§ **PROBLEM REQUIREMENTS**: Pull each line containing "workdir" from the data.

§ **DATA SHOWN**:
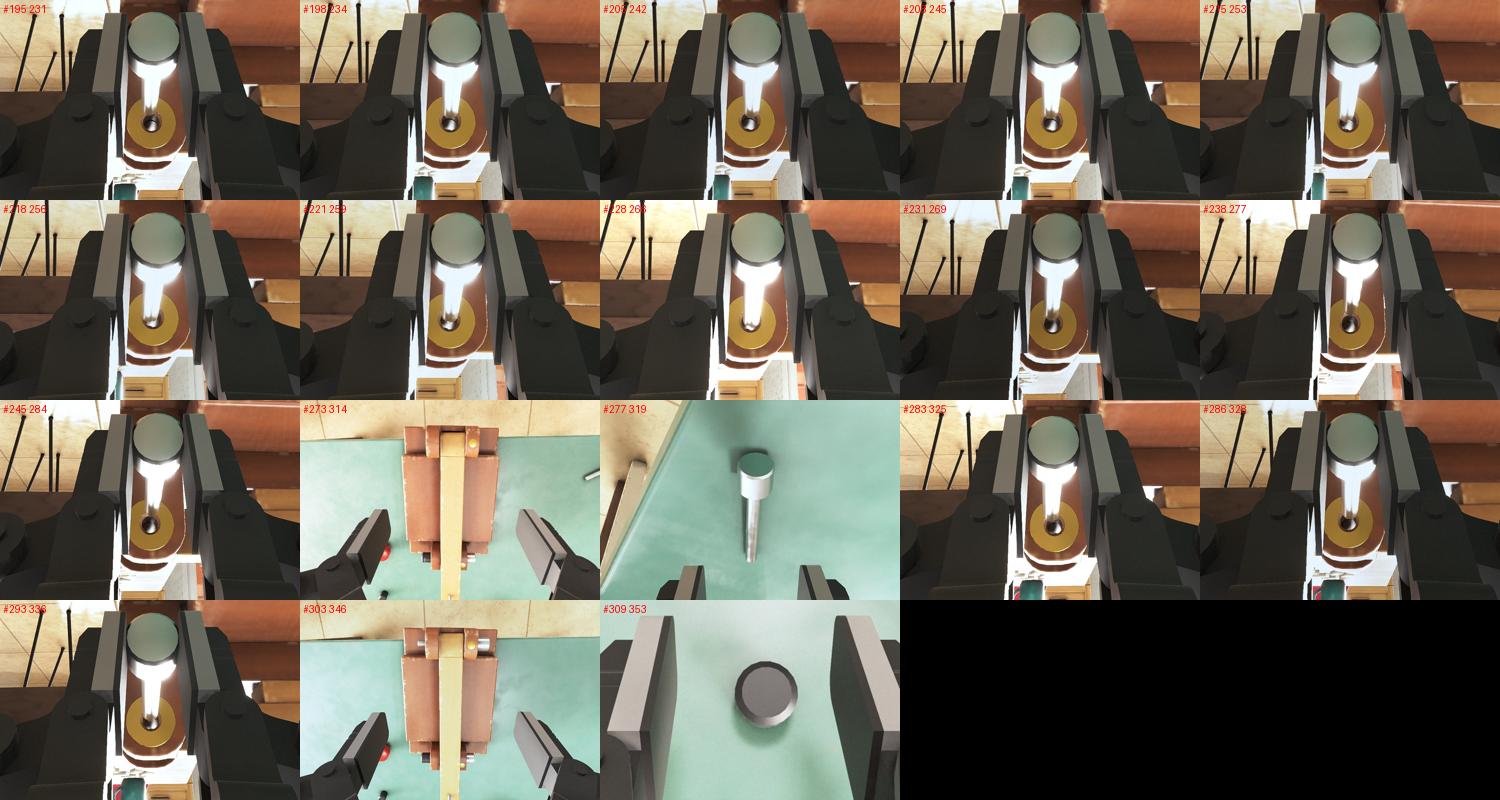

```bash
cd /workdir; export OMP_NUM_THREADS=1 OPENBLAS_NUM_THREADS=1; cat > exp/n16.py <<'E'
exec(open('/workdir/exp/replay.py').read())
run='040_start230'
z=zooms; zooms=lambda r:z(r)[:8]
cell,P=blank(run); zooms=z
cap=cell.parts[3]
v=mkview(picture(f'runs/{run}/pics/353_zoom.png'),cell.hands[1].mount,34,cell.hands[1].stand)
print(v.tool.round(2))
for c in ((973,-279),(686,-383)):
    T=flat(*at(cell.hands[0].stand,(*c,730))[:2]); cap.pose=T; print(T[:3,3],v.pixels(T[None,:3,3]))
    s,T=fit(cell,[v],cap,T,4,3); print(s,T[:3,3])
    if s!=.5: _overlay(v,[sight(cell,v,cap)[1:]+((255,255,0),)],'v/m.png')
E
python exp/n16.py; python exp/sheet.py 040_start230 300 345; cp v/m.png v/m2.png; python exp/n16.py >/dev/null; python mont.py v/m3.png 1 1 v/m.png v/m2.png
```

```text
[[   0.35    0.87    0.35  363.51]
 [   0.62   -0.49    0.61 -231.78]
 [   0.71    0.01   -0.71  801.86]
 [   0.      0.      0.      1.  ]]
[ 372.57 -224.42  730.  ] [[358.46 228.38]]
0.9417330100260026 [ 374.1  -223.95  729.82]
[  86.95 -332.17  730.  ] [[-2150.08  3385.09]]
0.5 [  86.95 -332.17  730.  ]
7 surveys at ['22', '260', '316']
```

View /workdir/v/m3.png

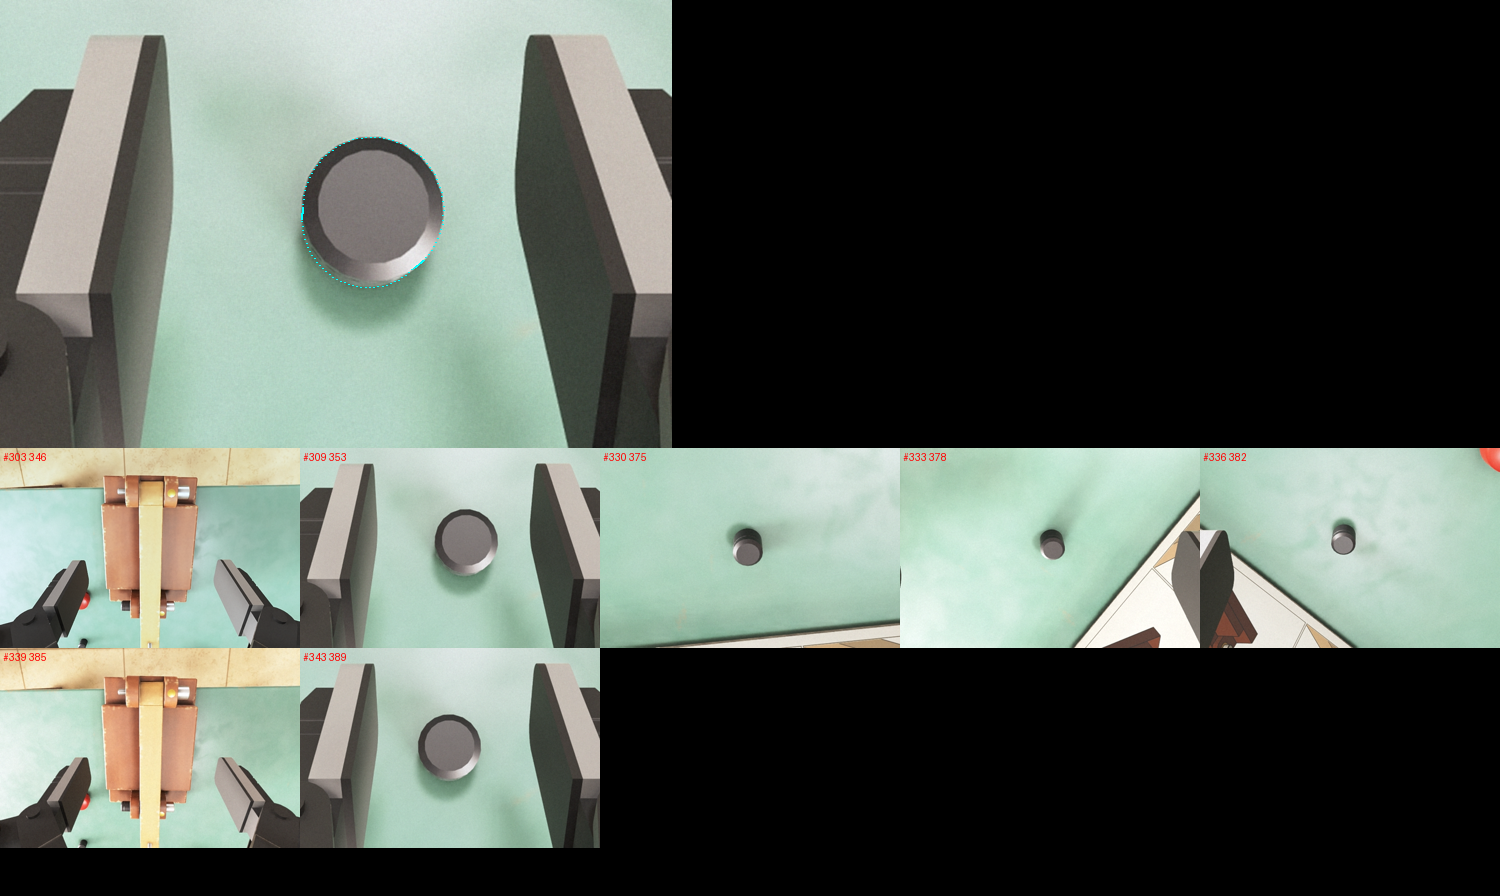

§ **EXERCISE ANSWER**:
cd /workdir; export OMP_NUM_THREADS=1 OPENBLAS_NUM_THREADS=1; cat > exp/n16.py <<'E'
exec(open('/workdir/exp/replay.py').read())
View /workdir/v/m3.png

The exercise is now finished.